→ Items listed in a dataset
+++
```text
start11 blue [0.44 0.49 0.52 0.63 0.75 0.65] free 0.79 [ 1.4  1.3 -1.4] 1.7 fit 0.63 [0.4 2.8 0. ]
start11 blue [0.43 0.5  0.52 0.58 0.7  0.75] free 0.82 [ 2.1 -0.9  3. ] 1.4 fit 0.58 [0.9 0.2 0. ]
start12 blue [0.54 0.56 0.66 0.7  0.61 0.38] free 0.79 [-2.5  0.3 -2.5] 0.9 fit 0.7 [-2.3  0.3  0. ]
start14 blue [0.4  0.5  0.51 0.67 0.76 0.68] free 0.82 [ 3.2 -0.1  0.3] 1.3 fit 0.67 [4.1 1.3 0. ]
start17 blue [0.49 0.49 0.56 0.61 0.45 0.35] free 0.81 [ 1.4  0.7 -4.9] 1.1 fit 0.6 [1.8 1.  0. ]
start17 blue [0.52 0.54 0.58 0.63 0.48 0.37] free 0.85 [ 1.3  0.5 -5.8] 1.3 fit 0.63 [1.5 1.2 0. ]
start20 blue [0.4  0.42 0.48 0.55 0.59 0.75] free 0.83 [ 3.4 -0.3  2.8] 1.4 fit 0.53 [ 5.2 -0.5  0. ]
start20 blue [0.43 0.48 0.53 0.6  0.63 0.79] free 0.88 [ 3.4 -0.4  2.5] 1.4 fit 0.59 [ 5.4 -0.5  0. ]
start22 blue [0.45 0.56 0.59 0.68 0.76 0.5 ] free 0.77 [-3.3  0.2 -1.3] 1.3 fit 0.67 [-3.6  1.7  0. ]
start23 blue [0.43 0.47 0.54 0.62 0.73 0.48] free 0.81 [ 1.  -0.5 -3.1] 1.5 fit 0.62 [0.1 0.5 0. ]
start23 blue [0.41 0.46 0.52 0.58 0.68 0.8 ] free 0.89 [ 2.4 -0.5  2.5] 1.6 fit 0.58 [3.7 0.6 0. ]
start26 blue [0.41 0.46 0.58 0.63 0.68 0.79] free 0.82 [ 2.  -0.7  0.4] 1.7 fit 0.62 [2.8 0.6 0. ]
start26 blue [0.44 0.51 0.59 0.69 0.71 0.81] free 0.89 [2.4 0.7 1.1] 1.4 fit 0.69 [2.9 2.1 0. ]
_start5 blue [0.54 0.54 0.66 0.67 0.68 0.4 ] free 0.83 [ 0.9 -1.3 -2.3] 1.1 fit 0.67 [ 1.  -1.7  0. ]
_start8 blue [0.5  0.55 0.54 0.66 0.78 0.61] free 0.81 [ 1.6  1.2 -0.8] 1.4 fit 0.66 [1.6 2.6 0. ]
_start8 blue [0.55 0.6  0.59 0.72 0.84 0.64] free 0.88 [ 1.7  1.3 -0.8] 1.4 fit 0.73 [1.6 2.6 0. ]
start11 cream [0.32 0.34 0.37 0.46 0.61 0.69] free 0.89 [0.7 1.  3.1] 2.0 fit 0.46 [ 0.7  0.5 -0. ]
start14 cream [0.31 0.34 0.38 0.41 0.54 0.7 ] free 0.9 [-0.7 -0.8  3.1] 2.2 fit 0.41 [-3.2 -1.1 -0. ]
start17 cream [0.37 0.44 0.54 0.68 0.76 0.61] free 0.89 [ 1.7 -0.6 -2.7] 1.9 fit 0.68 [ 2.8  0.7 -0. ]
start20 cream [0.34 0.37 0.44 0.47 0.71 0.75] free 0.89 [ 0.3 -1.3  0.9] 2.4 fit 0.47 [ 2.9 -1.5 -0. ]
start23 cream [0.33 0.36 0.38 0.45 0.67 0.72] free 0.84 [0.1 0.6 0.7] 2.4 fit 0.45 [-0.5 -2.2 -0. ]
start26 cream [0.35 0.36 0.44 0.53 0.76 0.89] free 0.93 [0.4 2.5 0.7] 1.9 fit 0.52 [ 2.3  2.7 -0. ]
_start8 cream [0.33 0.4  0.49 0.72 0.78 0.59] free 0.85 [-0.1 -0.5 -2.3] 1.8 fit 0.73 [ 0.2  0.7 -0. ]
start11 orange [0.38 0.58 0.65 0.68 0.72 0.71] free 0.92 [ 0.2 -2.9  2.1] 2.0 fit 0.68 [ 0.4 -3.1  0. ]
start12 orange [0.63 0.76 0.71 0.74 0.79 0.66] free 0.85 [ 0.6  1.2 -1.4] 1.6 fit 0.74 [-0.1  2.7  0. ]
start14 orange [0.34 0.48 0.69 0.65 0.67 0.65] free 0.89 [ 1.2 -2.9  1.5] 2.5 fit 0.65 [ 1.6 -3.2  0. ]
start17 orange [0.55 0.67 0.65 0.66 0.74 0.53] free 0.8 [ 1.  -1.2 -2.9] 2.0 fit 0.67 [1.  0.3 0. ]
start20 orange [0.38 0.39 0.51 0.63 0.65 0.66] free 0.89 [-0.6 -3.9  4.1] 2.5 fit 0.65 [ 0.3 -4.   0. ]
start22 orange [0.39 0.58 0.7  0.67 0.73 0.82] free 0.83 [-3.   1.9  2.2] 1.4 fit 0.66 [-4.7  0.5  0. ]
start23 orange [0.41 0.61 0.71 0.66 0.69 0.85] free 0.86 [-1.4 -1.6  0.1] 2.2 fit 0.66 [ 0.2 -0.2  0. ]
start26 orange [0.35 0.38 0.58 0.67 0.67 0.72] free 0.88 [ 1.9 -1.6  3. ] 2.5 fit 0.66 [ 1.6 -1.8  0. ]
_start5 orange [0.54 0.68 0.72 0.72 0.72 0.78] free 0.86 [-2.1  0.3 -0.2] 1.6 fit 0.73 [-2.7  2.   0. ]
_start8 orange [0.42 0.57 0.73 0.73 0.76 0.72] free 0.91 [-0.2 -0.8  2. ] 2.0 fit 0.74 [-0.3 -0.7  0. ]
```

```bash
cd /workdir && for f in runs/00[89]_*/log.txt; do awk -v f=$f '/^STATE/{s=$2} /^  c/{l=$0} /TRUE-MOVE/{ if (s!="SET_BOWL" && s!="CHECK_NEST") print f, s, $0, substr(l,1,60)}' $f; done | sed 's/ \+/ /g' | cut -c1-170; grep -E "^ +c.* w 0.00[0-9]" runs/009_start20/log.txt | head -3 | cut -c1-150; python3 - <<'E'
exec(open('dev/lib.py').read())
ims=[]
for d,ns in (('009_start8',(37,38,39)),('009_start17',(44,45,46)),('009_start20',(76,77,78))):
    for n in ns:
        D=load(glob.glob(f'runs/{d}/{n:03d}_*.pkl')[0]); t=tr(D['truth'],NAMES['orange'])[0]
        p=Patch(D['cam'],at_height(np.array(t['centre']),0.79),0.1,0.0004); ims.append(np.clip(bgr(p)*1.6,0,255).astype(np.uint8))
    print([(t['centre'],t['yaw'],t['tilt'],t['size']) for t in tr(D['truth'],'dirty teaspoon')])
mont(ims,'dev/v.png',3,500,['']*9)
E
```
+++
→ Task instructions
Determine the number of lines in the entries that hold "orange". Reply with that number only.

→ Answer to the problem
11